In this case, it starts to tell us something about the books that have summaries in the library of Congress catalog; specifically, that they show a strong slant towards subject areas having to do with South Asia. (Indo Iranian languages; Buddhism; Asian history; and Islam are all heavily represented.)

Renaming and joins

Often joins will be just that simple. But suppose that we wanted to look not at the fine-grained distinction, but at the general classes. We can create a new field called lc1 that captures only the first letter of the LC classification using the str_sub function. This then uses a ‘by’ argument to inner_join to tell it exactly which column names to match. The one on the left is lc1 because that’s the title in the first join argument, and on the right is “lcc” because that’s the second table being joined.

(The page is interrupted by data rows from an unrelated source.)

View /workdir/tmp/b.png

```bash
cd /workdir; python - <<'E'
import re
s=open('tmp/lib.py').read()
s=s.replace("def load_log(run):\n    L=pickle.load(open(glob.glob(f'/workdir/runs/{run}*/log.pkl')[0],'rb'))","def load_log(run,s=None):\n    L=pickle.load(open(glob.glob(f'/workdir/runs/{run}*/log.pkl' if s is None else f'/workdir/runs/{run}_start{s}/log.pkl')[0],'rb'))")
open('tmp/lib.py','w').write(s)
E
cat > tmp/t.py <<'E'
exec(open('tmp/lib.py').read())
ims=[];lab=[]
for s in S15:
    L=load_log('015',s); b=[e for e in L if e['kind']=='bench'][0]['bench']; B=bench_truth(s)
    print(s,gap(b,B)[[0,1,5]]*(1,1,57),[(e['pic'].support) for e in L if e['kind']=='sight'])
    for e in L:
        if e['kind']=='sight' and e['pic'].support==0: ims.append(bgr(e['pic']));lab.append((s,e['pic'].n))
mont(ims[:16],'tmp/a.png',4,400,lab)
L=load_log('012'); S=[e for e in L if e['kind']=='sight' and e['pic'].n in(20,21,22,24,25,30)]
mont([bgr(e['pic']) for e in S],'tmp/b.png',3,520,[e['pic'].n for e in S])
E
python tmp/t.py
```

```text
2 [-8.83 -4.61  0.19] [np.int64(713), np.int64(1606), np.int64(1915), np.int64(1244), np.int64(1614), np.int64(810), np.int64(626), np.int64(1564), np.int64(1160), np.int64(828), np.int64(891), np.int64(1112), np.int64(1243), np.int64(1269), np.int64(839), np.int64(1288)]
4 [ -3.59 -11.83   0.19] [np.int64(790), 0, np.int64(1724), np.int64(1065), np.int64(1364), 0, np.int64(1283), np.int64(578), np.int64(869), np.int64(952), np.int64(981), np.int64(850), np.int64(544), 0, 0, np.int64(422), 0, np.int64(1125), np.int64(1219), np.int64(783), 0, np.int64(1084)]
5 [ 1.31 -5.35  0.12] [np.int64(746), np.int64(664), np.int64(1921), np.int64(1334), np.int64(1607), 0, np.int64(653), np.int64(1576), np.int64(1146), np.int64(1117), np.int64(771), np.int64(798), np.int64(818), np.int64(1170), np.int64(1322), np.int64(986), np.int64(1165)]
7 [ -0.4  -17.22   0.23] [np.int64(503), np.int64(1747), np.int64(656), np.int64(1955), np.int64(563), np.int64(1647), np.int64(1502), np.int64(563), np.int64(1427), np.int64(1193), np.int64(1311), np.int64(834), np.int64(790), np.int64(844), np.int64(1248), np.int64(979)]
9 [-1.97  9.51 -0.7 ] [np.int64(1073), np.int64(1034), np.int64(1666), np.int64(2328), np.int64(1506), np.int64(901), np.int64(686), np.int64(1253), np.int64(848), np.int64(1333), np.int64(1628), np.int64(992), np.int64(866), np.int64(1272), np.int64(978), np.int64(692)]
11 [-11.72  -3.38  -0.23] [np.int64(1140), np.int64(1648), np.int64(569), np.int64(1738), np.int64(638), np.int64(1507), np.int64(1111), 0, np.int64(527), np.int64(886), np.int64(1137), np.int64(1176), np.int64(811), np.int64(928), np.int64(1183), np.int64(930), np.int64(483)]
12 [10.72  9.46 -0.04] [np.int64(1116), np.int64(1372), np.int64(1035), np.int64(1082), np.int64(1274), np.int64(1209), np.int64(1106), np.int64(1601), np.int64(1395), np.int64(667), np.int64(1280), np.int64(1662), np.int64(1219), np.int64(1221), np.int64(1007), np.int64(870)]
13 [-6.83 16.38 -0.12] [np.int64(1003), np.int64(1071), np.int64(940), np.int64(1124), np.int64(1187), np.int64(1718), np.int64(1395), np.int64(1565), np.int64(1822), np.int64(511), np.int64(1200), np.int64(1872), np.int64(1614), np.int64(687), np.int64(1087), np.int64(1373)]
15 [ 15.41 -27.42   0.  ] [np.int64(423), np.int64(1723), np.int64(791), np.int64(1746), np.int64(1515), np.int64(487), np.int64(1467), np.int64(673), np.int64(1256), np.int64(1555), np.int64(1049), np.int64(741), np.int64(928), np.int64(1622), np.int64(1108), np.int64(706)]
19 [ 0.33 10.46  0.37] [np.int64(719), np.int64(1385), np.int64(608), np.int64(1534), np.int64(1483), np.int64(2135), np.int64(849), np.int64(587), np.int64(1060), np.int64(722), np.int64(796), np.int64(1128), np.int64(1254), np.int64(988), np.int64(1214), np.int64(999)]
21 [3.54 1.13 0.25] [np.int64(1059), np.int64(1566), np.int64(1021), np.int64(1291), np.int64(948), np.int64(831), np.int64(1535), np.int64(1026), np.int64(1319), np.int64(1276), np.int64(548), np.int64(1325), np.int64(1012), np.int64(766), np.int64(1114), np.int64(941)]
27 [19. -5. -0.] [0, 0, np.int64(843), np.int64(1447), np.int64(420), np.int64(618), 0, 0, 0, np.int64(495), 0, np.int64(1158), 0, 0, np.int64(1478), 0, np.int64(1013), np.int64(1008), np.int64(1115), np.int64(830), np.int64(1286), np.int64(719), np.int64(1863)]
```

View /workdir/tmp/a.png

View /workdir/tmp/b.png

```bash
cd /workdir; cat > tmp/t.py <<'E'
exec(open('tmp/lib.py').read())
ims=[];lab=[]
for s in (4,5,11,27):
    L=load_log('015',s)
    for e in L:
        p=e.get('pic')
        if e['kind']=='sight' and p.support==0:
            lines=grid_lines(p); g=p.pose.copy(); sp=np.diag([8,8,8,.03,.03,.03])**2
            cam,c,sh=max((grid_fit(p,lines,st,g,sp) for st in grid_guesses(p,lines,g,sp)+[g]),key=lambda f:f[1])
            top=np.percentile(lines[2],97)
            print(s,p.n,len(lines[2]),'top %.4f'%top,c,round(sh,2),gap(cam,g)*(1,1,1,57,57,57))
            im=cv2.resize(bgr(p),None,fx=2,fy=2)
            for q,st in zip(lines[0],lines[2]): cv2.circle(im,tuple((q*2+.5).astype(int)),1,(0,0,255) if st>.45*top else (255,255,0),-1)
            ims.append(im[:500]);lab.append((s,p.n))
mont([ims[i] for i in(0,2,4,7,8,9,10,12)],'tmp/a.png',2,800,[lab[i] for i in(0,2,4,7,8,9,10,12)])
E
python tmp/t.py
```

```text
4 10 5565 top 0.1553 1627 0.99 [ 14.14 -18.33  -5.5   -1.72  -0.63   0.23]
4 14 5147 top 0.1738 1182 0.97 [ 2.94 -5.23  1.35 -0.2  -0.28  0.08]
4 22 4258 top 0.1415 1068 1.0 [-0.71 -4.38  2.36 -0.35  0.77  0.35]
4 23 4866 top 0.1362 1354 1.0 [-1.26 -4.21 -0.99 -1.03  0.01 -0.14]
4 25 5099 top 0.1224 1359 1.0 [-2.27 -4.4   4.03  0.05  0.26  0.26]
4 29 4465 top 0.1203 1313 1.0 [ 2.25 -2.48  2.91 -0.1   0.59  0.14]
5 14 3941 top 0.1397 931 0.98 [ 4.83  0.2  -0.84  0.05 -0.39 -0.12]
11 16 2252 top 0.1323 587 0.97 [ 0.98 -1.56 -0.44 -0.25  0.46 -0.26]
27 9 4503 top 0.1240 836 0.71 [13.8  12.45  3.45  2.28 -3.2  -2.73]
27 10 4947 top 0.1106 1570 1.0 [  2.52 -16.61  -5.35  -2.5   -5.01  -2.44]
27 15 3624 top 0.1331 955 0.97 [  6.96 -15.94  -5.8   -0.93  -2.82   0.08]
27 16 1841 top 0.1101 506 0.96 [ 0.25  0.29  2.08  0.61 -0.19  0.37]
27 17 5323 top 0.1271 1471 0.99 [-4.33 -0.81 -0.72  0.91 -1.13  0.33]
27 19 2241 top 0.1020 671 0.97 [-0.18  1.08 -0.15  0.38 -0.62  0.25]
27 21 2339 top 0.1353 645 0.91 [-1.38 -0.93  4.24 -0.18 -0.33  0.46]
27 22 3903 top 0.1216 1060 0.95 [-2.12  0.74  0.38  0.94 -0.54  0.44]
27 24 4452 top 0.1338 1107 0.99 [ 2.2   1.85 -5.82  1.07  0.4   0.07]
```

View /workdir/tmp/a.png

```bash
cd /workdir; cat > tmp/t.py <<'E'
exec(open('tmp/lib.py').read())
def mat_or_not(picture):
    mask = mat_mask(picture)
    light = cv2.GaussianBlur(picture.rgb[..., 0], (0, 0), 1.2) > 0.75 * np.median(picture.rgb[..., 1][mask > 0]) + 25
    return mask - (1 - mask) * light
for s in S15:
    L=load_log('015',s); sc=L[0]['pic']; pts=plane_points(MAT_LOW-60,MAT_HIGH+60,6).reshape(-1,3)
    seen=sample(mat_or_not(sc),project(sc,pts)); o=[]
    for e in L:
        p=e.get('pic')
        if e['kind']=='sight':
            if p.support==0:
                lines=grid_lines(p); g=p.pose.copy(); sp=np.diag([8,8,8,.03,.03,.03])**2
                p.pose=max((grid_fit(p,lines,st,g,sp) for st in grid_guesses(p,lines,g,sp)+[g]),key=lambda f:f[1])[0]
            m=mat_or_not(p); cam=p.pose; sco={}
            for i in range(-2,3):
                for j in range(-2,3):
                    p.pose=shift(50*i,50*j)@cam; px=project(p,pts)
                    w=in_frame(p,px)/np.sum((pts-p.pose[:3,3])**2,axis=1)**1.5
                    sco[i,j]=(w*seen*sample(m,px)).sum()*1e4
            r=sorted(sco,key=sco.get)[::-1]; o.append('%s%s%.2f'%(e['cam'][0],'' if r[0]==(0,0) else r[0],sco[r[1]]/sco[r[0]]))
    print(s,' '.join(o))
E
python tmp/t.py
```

(We could also simply have had the mutate function rewrite the lcc column to have only a single character; then the inner_join would find a column named lcc in each and happily merge away without us having to tell it the column names. In a flurry of data analysis, that is probably what I’d do; but it’s better in code to be a little more clear if possible about what the variables actually are.)

      joined |> 
  mutate(lc1 = lcc |> str_sub(1, 1)) |>
  group_by(lc1) |>
  summarize(n=sum(n)) |>
  inner_join(LC_Classification, by = c("lc1" = "lcc")) |>
  ############################### ^^^^^^ here ^^^^^^^ ######
  ggplot() +
  aes(x=reorder(classification, n), y = n, fill=BenSubject) + 
  geom_col() + coord_flip() + 
  theme(legend.position = "bottom")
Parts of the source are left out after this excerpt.